I was president of my party in 2010. I was proud then, and remain proud, that my party did not shirk its responsibilities, either by telling voters to think again at a second general election or by permitting an unstable minority Government. At a time when the country’s finances were in jeopardy, the eurozone faced collapse and the global economic crisis continued to unfold, to do so would have been wholly irresponsible. My party has paid a heavy price for that decision, but even in hindsight I do not believe it was the wrong thing to do.
The irony is, all Governments are coalitions; compromises between different wings of the party, or even between No. 10 and No. 11, have to be thrashed out, and no one ever gets everything they want. But in the end, it is about balance. Next year the Government can reflect on their achievements, most notably in rebuilding the economy, for no Government has a greater responsibility than its stewardship of the public finances. I was very pleased to see the emphasis in the gracious Speech on stability and security for the economy, and a recognition of the importance of the role of small businesses.

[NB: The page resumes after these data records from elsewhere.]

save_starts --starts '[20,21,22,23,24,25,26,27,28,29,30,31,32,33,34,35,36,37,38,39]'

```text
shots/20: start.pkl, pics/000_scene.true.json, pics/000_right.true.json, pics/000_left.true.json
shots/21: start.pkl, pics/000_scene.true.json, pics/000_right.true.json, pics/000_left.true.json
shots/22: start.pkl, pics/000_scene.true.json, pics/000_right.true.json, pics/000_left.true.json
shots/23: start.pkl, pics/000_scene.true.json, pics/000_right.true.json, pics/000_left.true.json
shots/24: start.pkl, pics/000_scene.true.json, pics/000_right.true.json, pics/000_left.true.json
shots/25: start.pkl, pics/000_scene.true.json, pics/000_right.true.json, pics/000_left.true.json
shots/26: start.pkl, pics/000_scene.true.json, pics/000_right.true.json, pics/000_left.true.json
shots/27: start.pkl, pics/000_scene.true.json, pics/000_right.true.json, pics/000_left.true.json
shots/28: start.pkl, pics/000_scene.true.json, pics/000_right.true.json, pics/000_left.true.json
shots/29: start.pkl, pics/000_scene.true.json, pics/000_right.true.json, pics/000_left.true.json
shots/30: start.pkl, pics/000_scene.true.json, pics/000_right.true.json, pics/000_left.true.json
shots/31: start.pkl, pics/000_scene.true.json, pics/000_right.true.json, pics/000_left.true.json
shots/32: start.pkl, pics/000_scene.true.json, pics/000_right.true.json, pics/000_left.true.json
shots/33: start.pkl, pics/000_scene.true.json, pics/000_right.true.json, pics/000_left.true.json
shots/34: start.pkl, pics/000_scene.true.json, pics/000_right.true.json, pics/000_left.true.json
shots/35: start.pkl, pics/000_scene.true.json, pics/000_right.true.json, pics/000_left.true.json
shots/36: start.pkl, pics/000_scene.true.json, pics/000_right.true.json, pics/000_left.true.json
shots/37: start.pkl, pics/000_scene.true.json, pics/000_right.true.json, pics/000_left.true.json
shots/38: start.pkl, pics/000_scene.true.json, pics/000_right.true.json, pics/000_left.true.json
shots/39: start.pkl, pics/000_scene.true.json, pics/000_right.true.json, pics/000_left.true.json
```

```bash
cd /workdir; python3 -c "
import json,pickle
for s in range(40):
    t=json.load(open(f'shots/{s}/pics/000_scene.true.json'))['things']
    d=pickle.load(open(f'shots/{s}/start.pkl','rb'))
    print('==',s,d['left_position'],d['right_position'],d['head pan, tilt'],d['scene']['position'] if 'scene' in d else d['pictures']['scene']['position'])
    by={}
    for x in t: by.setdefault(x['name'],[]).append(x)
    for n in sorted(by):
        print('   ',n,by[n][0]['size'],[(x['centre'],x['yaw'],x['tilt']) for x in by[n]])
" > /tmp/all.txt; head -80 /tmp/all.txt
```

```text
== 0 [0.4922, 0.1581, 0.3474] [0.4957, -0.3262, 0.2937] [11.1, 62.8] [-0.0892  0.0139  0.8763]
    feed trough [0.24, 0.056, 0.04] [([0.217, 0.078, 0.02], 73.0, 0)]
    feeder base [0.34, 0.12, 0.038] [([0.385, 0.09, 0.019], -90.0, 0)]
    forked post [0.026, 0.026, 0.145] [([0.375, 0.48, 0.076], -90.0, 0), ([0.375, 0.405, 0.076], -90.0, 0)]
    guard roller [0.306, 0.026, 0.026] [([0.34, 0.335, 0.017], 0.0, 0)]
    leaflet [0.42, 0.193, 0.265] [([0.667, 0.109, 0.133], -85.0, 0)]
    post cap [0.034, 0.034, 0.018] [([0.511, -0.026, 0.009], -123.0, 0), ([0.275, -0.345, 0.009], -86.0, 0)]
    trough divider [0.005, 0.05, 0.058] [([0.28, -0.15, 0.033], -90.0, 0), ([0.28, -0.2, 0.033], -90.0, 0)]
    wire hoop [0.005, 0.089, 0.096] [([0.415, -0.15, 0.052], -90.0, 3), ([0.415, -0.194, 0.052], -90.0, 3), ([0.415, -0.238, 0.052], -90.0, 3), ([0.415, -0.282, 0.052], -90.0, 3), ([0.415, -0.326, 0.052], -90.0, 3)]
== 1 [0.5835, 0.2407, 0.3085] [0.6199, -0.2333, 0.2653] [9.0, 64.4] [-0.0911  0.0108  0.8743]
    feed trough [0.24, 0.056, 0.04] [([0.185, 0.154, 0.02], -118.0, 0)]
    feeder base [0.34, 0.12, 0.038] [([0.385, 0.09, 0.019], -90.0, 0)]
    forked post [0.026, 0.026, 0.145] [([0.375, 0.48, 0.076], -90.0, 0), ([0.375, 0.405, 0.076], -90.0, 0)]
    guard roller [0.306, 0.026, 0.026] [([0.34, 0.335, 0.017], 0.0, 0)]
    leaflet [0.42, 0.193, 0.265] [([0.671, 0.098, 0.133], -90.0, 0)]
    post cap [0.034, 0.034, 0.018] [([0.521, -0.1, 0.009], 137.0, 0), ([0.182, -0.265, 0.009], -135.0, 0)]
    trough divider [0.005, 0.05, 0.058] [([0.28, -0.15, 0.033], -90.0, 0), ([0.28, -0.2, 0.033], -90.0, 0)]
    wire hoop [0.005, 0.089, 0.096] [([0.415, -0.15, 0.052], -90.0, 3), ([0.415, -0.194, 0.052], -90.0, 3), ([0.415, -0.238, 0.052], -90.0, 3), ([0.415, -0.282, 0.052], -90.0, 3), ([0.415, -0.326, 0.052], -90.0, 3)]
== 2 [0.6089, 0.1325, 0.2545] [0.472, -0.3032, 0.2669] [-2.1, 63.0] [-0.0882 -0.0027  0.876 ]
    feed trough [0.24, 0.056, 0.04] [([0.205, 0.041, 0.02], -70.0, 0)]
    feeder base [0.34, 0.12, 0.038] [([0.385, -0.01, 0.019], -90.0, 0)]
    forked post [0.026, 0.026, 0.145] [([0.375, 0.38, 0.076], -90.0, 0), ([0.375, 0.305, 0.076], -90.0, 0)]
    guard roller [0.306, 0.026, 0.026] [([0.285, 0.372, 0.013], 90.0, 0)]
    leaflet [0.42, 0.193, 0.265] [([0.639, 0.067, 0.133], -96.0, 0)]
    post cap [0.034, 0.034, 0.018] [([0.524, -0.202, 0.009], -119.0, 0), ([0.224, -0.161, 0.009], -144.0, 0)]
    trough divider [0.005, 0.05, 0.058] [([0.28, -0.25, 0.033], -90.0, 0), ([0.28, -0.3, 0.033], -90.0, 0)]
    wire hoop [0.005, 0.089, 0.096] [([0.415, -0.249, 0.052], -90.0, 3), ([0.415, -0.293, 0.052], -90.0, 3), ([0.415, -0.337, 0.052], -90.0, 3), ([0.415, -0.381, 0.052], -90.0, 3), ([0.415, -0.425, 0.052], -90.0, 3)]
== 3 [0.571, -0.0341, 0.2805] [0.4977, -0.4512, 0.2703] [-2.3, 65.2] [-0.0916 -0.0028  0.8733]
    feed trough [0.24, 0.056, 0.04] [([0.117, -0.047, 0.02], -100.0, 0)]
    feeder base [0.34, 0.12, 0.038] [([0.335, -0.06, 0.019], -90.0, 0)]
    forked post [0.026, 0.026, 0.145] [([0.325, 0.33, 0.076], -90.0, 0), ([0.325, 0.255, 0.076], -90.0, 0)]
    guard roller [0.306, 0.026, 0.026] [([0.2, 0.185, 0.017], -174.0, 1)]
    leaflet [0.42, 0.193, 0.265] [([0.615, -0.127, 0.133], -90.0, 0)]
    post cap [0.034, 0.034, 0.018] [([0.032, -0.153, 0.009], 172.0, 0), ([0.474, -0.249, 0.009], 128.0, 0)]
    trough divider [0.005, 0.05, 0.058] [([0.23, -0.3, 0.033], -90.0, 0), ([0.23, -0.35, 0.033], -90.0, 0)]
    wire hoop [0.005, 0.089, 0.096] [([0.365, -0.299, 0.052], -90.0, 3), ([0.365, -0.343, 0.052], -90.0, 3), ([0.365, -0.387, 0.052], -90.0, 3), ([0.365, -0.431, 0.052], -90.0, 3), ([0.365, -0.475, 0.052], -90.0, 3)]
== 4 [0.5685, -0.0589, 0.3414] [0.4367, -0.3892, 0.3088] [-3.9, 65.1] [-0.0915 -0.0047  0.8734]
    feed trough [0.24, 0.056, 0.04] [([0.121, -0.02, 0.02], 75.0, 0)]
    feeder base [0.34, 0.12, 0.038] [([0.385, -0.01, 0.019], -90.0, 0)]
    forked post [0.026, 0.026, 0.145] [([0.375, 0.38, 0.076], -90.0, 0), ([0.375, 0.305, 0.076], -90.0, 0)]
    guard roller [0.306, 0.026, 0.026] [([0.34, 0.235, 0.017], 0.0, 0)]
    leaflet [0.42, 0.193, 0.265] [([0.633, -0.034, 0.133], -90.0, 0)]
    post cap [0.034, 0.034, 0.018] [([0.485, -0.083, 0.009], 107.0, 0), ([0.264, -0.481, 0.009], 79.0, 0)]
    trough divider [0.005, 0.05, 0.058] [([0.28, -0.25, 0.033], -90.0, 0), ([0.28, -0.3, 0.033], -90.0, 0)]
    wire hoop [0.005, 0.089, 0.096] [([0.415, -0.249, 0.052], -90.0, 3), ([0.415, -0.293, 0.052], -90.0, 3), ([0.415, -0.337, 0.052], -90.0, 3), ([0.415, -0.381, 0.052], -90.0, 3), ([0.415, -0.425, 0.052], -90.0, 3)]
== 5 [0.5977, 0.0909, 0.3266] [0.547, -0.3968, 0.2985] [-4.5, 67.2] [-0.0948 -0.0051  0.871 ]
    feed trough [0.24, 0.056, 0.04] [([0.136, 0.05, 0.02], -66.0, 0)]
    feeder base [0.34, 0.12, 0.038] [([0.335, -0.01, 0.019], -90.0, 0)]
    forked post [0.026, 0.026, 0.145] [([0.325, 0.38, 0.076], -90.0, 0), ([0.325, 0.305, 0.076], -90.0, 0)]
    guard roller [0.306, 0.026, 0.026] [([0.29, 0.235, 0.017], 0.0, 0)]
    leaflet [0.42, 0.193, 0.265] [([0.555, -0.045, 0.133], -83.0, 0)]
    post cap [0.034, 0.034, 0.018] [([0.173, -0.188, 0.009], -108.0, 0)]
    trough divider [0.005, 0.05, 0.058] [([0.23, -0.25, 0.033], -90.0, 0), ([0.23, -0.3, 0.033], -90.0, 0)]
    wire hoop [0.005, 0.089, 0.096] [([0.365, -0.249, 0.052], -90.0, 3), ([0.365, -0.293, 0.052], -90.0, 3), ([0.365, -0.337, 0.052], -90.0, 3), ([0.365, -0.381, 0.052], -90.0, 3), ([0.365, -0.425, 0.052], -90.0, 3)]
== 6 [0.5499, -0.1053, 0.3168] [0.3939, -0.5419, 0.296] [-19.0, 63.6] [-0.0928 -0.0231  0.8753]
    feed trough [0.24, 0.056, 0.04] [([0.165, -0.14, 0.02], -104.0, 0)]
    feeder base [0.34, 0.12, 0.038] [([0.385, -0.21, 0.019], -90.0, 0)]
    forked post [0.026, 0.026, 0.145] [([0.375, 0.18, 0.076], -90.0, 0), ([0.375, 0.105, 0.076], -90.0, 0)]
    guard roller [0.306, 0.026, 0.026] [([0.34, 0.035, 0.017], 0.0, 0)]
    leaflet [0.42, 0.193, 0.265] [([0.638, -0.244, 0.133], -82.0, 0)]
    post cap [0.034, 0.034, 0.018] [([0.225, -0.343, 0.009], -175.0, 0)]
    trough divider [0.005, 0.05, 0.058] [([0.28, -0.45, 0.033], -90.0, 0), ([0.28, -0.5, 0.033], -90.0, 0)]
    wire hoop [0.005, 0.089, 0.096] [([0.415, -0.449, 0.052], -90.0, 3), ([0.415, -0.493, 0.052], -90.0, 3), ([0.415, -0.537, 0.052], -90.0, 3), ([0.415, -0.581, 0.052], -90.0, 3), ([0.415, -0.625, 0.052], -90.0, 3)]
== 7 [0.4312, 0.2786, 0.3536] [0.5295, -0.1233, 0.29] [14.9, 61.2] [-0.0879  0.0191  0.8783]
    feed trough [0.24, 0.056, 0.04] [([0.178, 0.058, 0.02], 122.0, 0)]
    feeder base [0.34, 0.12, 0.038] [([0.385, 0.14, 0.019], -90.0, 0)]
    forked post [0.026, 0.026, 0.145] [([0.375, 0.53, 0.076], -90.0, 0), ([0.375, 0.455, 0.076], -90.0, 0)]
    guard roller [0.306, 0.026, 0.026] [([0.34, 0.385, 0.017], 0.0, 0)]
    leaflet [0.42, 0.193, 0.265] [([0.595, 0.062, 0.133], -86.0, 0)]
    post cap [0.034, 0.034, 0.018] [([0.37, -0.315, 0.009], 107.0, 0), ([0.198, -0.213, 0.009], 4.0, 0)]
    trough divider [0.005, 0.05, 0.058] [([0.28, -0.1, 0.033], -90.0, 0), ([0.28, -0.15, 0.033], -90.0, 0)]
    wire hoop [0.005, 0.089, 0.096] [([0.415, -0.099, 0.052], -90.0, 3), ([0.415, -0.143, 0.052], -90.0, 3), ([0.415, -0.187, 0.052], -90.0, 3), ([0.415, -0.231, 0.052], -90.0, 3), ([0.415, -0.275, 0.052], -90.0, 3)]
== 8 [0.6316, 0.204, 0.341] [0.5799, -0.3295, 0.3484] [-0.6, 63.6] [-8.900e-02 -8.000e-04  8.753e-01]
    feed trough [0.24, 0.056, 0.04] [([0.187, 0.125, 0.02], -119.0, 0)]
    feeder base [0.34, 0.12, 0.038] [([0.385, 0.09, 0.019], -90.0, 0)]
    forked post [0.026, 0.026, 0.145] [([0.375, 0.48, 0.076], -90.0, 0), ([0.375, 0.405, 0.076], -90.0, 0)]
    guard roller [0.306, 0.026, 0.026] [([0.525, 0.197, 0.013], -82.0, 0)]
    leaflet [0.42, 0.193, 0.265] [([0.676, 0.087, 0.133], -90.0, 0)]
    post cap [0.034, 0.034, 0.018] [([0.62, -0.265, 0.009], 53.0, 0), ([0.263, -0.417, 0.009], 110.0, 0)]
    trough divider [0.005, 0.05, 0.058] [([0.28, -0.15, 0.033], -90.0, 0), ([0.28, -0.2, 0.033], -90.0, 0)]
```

The measures announced today on pensions, affordable childcare and apprenticeships are not about tomorrow’s newspapers but about people’s lives for decades into the future. They sit alongside raising the income tax threshold, reforming the pension system, introducing the pupil premium, the Green Investment Bank, equal marriage and fixed-term Parliaments. These measures all reflect long-term thinking and, I venture to suggest, will not be quickly overturned by any incoming Government. They say that success has many fathers, but a DNA test of those policies would show definite Liberal Democrat paternity.
The gracious Speech has outlined many measures for which proper scrutiny will keep us fully occupied, although I applaud the emphasis on the business of governing. I note that there are always calls for more and more regulation—and then we have to have a deregulation Bill to undo all the regulation that we have made.
To use the old phrase, we live in interesting times. There are some huge decisions facing our nation which will determine our place in the world. They will start with the choice that Scotland will make about its future and will go on to the general election next year and beyond. Debate in this House will no doubt be lively and, at times, fractious, but while our beliefs may differ, and despite what the cynics would have you believe, what unites us here in this House is a desire to do the very best for our country.